Guevara-Molina focused on testing five-day-olds, and while the embryos may respond to heat earlier, the course of their development gives them a limited window of opportunity. As embryos grow from balls of yolk in their first couple of days, they’re too young to act. That waiting period could be enough to make them vulnerable to a hot, dry spell. “From an environmental threat perspective, it seems to me that a lot of eggs could die when they’re younger, or be so dried out that they die before they get to a point where they could deploy this defense,” Warkentin says.

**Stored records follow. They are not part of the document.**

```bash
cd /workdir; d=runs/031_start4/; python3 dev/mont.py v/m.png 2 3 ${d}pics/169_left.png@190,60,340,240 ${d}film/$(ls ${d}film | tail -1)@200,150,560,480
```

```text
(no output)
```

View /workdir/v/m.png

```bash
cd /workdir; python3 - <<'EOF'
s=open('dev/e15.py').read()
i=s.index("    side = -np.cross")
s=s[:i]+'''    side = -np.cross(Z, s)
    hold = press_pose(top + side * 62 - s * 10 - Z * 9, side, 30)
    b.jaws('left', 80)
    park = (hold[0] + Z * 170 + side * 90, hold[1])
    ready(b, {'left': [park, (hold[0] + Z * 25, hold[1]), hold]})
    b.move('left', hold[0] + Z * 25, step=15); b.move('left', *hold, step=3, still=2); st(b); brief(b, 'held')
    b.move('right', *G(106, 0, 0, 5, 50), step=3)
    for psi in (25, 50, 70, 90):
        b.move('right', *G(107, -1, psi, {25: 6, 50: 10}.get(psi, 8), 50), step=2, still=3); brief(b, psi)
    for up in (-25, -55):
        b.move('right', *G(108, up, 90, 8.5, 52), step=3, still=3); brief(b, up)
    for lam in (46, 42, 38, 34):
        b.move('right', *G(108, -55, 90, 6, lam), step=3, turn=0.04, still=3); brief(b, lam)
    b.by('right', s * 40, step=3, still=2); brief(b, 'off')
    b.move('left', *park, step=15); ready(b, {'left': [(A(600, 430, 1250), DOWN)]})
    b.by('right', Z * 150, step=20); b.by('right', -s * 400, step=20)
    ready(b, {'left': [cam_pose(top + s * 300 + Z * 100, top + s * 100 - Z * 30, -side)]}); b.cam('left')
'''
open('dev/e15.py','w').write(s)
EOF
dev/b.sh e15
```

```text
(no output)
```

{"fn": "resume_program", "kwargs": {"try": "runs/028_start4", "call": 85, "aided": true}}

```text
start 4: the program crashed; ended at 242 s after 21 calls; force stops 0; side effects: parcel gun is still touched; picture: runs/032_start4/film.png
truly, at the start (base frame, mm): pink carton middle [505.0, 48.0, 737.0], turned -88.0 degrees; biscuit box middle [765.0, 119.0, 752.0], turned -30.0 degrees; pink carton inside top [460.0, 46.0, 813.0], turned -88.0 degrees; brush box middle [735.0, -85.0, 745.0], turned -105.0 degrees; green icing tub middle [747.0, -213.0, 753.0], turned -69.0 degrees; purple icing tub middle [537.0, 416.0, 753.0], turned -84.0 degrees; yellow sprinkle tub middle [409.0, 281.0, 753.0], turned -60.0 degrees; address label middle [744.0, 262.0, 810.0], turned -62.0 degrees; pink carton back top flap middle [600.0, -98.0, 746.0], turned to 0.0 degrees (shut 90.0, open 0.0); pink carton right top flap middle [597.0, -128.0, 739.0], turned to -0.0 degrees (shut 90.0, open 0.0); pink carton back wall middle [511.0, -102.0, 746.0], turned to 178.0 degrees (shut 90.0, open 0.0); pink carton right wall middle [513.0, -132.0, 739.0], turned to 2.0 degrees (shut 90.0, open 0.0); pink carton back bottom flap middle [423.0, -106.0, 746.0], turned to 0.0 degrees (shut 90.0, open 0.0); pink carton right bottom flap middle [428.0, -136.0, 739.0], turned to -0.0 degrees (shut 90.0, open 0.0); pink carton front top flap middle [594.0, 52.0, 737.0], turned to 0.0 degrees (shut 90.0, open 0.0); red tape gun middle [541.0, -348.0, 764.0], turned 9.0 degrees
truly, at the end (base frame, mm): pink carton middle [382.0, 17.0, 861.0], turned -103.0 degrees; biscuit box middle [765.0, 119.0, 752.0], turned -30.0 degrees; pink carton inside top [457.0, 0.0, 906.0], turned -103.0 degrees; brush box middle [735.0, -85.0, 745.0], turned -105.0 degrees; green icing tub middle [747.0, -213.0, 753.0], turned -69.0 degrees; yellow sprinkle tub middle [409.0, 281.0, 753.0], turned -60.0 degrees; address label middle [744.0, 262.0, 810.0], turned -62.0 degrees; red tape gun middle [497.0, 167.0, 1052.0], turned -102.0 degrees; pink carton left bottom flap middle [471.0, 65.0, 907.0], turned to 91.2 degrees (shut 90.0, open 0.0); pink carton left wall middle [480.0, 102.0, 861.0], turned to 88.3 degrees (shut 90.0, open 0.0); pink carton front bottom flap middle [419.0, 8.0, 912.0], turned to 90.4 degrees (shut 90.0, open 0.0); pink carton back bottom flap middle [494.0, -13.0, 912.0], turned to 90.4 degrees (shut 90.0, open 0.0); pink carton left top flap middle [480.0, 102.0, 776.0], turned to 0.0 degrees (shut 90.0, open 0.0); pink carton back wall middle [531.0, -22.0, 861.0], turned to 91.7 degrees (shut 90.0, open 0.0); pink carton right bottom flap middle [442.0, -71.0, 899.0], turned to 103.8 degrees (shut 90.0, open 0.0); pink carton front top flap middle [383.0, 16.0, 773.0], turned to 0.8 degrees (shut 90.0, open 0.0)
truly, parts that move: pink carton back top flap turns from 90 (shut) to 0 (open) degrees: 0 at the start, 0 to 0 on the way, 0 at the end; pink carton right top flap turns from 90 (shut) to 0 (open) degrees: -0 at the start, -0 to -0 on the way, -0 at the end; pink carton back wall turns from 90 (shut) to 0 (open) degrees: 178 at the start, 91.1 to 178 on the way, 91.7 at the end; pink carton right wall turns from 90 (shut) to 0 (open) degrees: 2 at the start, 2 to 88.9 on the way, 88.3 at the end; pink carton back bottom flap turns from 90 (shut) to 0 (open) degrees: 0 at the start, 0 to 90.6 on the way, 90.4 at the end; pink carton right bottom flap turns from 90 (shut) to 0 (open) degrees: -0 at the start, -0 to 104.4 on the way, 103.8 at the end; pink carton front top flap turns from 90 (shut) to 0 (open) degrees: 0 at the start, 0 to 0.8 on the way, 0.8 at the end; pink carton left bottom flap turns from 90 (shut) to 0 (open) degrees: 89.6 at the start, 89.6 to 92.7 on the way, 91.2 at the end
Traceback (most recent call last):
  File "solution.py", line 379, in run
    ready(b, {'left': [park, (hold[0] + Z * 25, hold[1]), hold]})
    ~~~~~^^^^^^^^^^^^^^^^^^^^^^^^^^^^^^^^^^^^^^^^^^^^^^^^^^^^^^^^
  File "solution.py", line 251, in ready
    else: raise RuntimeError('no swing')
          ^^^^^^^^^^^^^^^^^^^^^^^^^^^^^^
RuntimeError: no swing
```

Warkentin’s team will continue to work with frogs and heat in Gamboa to learn more. By studying embryos, they’re extending our understanding of animals’ responses to heat to earlier life stages, says Bodensteiner. We need to study those stages for a full picture, she explains. “Some of these other life stages like eggs and tadpoles may have very different responses to temperature than another life stage, or they may be more vulnerable to climate change,” Bodensteiner says. “We as a field are getting better at filling in those gaps. But I think there’s still a long way to go.”